Tuesday, May 15, 2018

Prague 1946 – Ruined by the Soviets

Margarita Carmen Cansino
     Things were humming in Prague in 1946. After the War the Czechs looked favorably on the Russians who had liberated them. As a matter of fact, the Communist Party had a solid following dating back to the 1920s when Czechoslovakia was a democratic nation. 
     A “necktie party” was held for Karl Hermann Frank on May 22 when he was hanged before 5,000 spectators in the courtyard of the Pankrac Prison in Prague after being convicted of war crimes and the destruction of Lidice and Lezaky. WARNING: The link to Frank contains graphic content
     Eduard Benes, the postwar president, had signed a friendship treaty with the Soviets while working with the government-in-exile during 1943. By the beginning of 1946, there was no USSR military presence in the country, but the Communists were well-represented in the government. After a lot of political intrigue over the next couple of years Benes, by that time frail and sick, resigned in June, 1948 and passed away on September 3, 1948. 
     After the Communist took over, Czechoslovakia which until then had been the last democracy in Eastern Europe, was doomed to more than 40 long years of totalitarian rule which lasted until the Velvet Revolution in 1989. 
     Besides the political intrigue going on, in 1946, a lady who was born in Brooklyn, New York in 1918 as Margarita Carmen Cansino, the oldest child of two dancers, visited Prague and created a stir. By then she had become a popular Hollywood actress known as Rita Hayworth. 
     She had just starred in her first major dramatic role in the 1946 film, Gilda, which also starred Glenn Ford. 1946 was also the year of the first Karlovy Vary International Film Festival where she made an appearance at the world renowned spa town, and upon seeing the beauty of the Czech Republic, she decided to take in the sights of Prague. 
     The international chess scene was severely disrupted by World War II beginning with the 1939 Olympiad at Buenos Aires. Some teams and players withdrew and others remained in South America for the duration of the war. Also, Alekhine had died in the spring of 1946. 
     After the war ended, the FIDE conference in the summer of 1946 had to reestablish itself and had proposed a world championship tournament including five participants from the AVRO 1938 tournament: Mikhail Botvinnik, Paul Keres, Max Euwe, Samuel Reshevsky and Reuben Fine. 
     Along with those players would be Smyslov plus the winner of either Groningen (the first major postwar tournament.
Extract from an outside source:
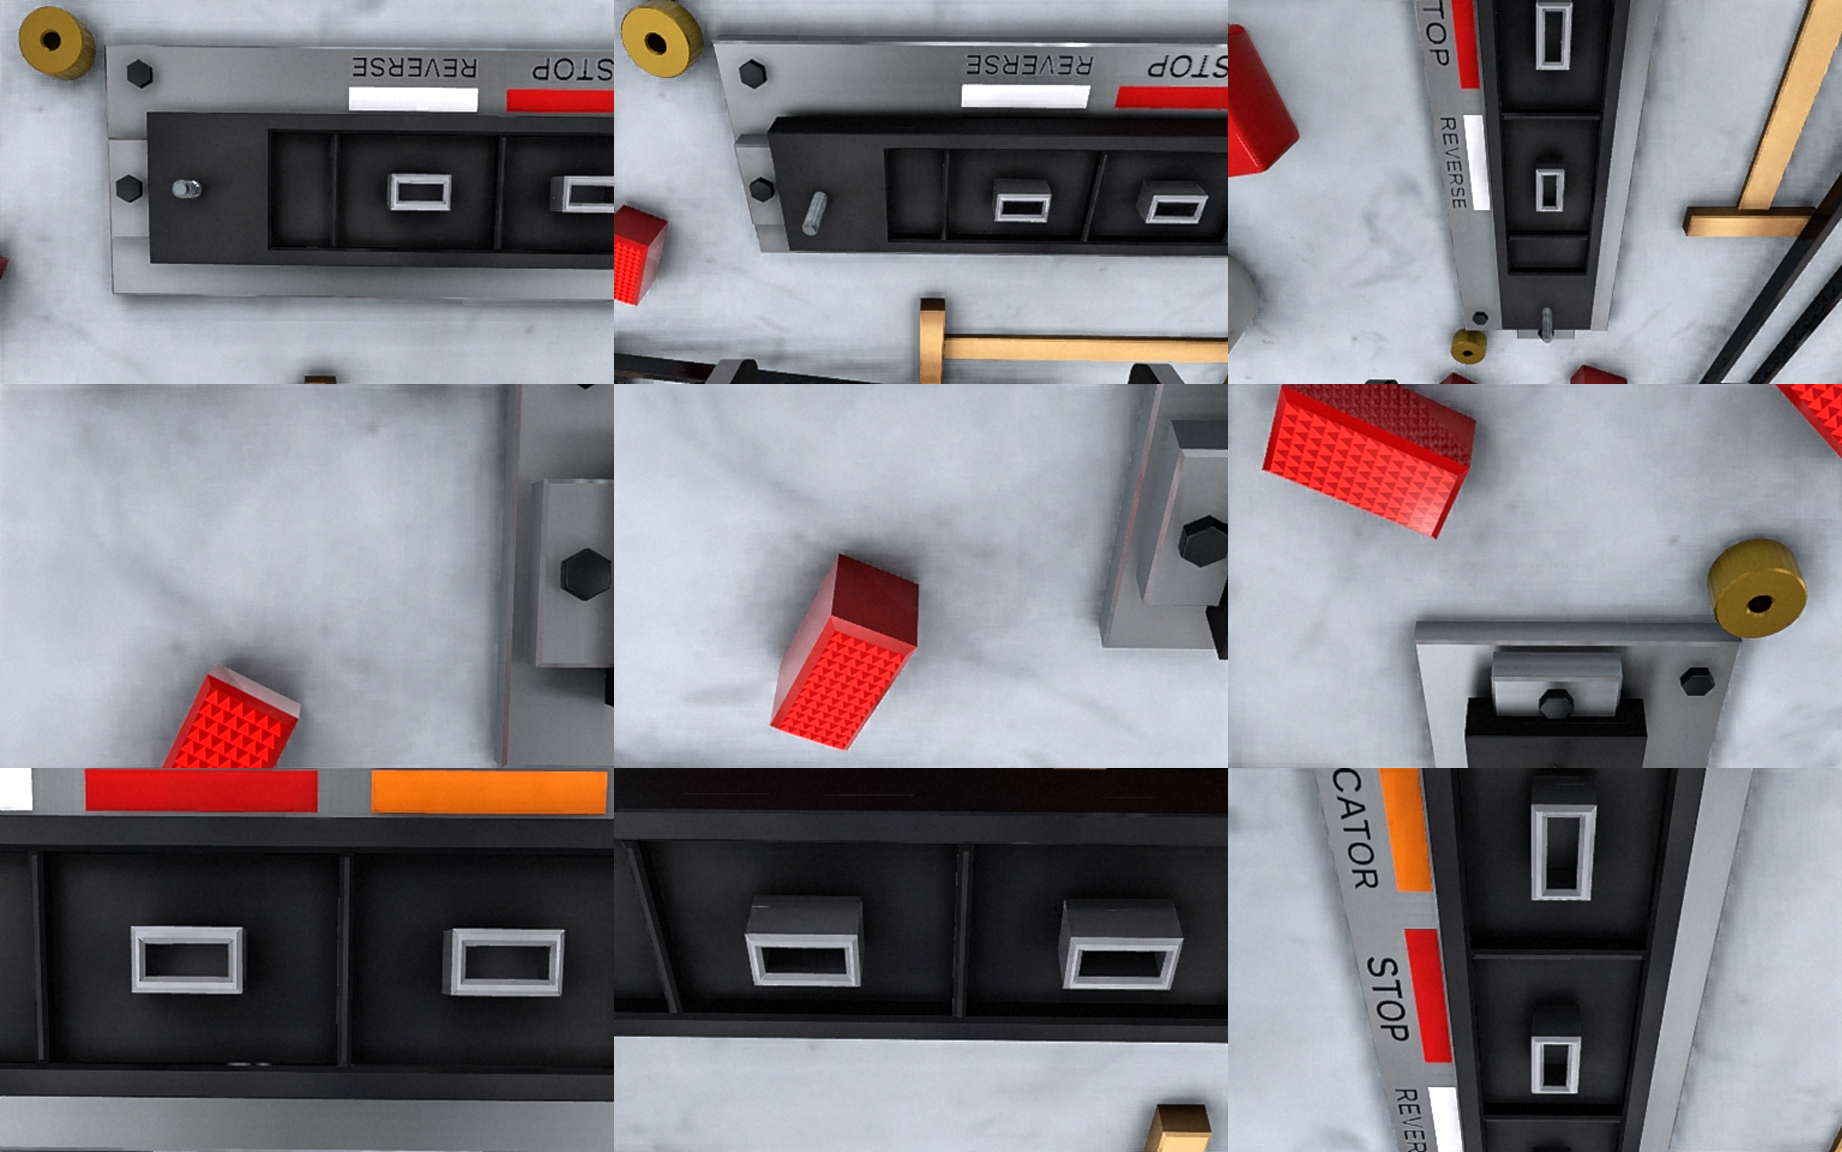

It was held in August and September) or Prague which was played in October of 1946. Prague was a memorial to Karel Treybal and Vera Menchik who both died during the war. 
     The possibility of advancing a player to a world championship tournament was only part of what the Prague organizers envisioned for the tournament. They had invited Botvinnik, Smyslov, Keres, Flohr, Bronstein, Euwe, Reshevsky, and Fine, but none of them played. Tartakower had accepted, but never arrived due to travel difficulties. Karel Opocensky was chosen to replace him. 
     Then on October 2, Moscow notified the organizers that the four-player Soviet players promised wouldn't be coming due to a conflict with the semifinals of their national championship. This unexpected last-minute cancellation threw the Prague tournament into chaos. It also weakened the prospects of the eventual winner, the Polish Miguel Najdorf who had remained in South America during the war, to be included in the FIDE World Championship Tournament scheduled for 1948. 
     Botvinnik won at Groningen and since he was already a candidate, the winner of Prague was presumed to get the open place, but chess politics interfered. In the end, when the Soviets pulled out of Prague, its strength was greatly reduced and so Najdorf's chances to participate in a world championship tournament went with it. 
     As for the tournament itself, Jan Foltys got off to a great start by scoring 4-0, but then after two draws, he suffered two defeats. Three draws in the final five rounds resulted in his only tying for fourth place with Svetozar Gligoric.
     Gligoric also got off to a blazing start, scoring 5.5-0.5 in six rounds, which included a win over Najdorf.  Then he too faded when he scored +1 -2 =4 in the remaining rounds. 
     Trifunovic started with two losses, to Stoltz and Foltys, but then went on a scoring binge, finishing with a +7 -0 =4. Stoltz scored +2 -2 =3, but finished up well by scoring +5 -0 =1. 
     Like Gligoric, Najdorf got off to a blazing start. He scored +6 -0 =1; his loss was to Gigoric. He continued his solid play and coasted to first with a draw against Stoltz with one round to go. 

1) Najdorf 10.5-1.5 
2-3) Stoltz and Trifunovic 9.0-3.0 
4-5) Gligoric and Foltys 8.5-3.5 
6) Golombek 6.5-5.5 
7-8) Pachman and Sajtar 6.0-6.0 
9-10) Katetov and Kottnauer 5.5-6.5 
11-12) Zita and Guimard 4.5-7.5 
13-14) Opocensky and Rohacek 3.5-8.5 

Note that this event is not to be confused with the Prague vs. Moscow match which was also played in 1946. The Moscow team consisted of Bronstein, Kotov, Smyslov, Alatortsev, Simagin, Lilienthal and Bondarevsky. The Prague team was made up of Zita, Opocensky, Katetov, Kottnauer, Sajtar and Pachman. 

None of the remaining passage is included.